Winter has set in now and she barely speaks anymore. Since the early hours of that morning, when you finally found her, hypothermic and curled up on the beach surrounded by doctors. The first thing you noticed was how she was soaked in your un-born daughters blood. Things have not been the same since that day. Your eyes haven’t met since the night when her hand slid out of yours, when she crawled into the bottom of the boat, never to return the same person. Partly, she blames you for taking her on this journey, even though most of her knows knows she would’ve died back at home. Hell, what used to be called home is now just an expansive stretch of shrapnel and rubble that flashes on television screens across the world when the evening news comes on.

You find yourself with much time to think. Your mind wanders to that half-pink room, you’ve even come to miss that eggshell colour. Maybe you could go back, perhaps you could fight in this war. You’ve already lost your home, your money, your daughter and your wife is as good as gone now, she wont even come near you anymore.  What more have you got to loose?

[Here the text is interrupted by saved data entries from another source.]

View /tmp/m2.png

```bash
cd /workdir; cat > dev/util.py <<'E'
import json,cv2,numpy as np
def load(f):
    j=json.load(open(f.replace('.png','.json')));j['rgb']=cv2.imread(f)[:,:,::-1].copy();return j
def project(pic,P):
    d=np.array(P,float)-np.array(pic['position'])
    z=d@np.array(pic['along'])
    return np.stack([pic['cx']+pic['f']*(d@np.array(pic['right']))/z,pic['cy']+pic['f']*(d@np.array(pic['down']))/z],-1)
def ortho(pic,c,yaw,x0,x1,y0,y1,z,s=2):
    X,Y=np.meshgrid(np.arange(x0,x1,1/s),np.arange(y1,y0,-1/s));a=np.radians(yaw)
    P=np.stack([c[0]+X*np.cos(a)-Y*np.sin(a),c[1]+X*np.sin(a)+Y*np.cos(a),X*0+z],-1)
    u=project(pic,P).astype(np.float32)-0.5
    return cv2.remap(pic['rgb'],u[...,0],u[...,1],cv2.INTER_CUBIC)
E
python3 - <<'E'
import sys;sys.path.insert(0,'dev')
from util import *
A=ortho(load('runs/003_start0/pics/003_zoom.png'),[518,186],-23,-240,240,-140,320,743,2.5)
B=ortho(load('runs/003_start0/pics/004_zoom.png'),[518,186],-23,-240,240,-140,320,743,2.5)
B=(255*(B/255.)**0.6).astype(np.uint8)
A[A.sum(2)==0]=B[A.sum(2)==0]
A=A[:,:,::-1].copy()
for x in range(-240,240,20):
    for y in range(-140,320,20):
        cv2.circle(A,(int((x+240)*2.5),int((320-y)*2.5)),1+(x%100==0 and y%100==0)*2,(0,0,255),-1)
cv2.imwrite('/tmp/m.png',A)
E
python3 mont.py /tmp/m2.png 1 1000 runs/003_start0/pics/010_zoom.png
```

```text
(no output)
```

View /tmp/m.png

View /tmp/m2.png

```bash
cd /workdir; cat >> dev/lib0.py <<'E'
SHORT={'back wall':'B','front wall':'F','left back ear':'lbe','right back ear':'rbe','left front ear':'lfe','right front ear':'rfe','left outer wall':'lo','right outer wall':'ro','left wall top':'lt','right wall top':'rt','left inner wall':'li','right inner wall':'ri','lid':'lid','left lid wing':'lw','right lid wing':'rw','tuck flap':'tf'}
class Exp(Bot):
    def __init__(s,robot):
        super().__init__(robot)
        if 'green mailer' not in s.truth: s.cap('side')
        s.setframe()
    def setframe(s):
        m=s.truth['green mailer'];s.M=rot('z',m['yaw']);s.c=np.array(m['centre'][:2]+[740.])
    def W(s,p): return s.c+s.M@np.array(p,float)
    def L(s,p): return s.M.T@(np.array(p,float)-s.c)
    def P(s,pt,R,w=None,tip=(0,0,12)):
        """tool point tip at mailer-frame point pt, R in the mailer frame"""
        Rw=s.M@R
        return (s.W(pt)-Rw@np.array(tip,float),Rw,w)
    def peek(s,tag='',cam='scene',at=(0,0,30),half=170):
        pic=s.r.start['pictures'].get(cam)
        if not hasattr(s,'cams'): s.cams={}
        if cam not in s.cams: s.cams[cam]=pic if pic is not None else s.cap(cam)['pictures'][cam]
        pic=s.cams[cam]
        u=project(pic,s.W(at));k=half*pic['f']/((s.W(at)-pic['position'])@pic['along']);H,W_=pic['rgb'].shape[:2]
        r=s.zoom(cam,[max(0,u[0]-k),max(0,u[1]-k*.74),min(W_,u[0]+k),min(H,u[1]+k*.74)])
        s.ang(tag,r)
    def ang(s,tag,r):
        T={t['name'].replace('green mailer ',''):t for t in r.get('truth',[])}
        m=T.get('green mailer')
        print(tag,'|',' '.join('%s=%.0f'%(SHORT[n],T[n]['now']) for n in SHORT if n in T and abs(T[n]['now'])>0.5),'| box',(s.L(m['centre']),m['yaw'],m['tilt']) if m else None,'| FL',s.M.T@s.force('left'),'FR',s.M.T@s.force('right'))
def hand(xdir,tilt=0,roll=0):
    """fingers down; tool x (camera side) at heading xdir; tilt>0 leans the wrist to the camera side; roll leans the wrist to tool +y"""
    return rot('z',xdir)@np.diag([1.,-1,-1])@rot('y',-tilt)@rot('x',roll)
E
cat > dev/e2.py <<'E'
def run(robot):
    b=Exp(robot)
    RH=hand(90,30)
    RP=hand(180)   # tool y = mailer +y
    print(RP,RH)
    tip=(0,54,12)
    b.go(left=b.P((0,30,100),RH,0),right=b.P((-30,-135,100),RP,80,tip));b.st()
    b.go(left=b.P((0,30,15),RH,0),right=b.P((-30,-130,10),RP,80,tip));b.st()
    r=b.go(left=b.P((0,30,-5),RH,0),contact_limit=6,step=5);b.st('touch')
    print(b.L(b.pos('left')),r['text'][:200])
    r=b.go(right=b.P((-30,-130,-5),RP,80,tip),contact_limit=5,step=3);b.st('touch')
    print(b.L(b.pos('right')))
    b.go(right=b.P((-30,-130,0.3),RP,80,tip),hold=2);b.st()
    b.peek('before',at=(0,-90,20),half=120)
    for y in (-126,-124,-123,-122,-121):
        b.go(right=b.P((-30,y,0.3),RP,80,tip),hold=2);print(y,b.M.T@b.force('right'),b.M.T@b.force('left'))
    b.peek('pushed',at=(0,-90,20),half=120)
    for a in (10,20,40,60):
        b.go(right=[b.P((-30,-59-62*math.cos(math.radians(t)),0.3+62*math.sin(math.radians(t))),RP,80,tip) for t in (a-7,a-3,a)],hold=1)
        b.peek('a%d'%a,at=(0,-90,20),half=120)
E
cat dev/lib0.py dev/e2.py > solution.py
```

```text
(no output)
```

Life continues to roll on forward at a steady pace, taking you with it whether you like it or not. Suicide slips into your mind more frequently with each passing day. No matter how much you resisted at first to push the thoughts out, they just keep creeping in with more and more intensity. You’ve not nothing and nobody to lean on. You’d never felt truly alone until you heard the news of your parents passing in the latest blast. An orphan with no home, a despondent wife that would have left you by now, if she had anywhere to leave to. You have no money, and you’re loosing hope of seeing any kind of future. What is the point anymore? When you try and reach out to the world, you’re treated as a criminal, an animal, somebody less than worthy. And as day after day passes, you begin to believe it too.

This home doesn’t want you. Your old home no longer exists. What do you do?